Chapter 36

Thirty-Six

Ivy

Ijolt out of sleep at an unexpected pressure around my waist.

I tense instinctively and realize it isn’t just my waist. There’s solid warmth all down my back that matches the weight on my side.

Stavros. He’s drawn himself against me on the bed and looped his muscular arm around my belly in a loose embrace, his smoky spicy scent wafting over me.

I don’t think he’s aware of what he’s done, though. The soft, slow rasp of his breath behind me tells me he’s still asleep.

The heat of him courses right through to the center of me. I’m starkly aware that there are only a couple of layers of thin fabric separating our bodies.

How in the realms did we end up like this?

After he drifted off in the middle of the second chapter I was reading, I set the book aside and tried to doze off where I’d been sitting on top of the covers. But the lacing of my dress felt too constricting.

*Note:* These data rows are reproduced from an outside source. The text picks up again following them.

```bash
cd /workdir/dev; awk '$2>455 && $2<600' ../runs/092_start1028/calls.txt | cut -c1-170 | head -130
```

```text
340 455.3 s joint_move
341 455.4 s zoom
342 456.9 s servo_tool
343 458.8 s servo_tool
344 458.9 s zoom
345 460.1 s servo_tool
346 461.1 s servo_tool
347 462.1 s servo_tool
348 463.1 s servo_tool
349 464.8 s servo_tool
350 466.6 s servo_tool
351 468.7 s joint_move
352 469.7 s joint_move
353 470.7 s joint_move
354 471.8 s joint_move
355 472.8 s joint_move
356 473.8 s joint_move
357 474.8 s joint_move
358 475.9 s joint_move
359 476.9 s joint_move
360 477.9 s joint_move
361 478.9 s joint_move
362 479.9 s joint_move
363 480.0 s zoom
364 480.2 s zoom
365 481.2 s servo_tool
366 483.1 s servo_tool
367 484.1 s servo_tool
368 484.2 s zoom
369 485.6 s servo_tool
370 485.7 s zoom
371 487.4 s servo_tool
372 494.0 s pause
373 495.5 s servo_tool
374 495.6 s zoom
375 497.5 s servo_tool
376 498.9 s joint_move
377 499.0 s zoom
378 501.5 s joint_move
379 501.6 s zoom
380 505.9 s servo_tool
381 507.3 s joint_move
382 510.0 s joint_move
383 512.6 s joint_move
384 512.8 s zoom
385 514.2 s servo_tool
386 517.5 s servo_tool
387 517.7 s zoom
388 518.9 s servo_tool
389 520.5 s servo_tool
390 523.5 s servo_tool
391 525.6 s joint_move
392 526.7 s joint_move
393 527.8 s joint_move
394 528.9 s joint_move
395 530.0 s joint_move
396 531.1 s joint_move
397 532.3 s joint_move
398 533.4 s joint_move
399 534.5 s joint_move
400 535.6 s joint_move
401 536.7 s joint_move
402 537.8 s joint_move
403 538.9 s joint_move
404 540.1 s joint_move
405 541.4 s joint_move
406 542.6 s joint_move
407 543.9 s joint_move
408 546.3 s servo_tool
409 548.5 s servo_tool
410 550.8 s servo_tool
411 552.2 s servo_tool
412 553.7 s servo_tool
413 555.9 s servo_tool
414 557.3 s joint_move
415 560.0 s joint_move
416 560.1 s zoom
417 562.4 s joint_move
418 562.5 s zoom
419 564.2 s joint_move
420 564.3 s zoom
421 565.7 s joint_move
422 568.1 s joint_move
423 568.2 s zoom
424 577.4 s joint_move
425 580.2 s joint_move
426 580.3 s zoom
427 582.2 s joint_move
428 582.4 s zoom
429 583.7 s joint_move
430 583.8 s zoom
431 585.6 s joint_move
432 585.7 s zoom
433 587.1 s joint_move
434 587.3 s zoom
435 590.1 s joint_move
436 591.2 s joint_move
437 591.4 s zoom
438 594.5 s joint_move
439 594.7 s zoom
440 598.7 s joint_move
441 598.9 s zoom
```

He has seen me in my chemise and drawers before—including much shabbier ones than what Casimir has supplied for my noble role here at the college. I decided it didn’t matter if he happened to see me again and wriggled out of the dress.

But then it was chilly in the open air. And he hadn’t stirred from his end of the bed—he’d actually rolled away from me.

I thought it’d be safe enough to tuck myself under the covers at my end. It did help me get to sleep.

Until now.

Julita lets out a faint chuckle. So much for sticking to his side. He’s more interested in sticking to yours. Who would have known Stav is a cuddler when he’s asleep?

I can’t tell whether she’s annoyed as well as amused. I drop my voice to a whisper. “I definitely didn’t. This isn’t what I agreed to.”

Hmm. You did put all those ideas about Signy and her lovers in his head.

She’s definitely teasing me. I guess that’s better than bitterness?

I grimace. “I didn’t mean to say that. And I told him it wasn’t my idea.”

It seems he had ideas of his own.

A lump rises in my throat as I sort through my groggy thoughts. He is asleep—he’s never shared a bed with me before.

“I doubt this has anything to do with me anyway,” I mumble. “He must be used to sleeping with someone else.”

How many lovers has the exalted general taken in his time? How many stuck around long enough for him to develop any kind of bedroom habits with them?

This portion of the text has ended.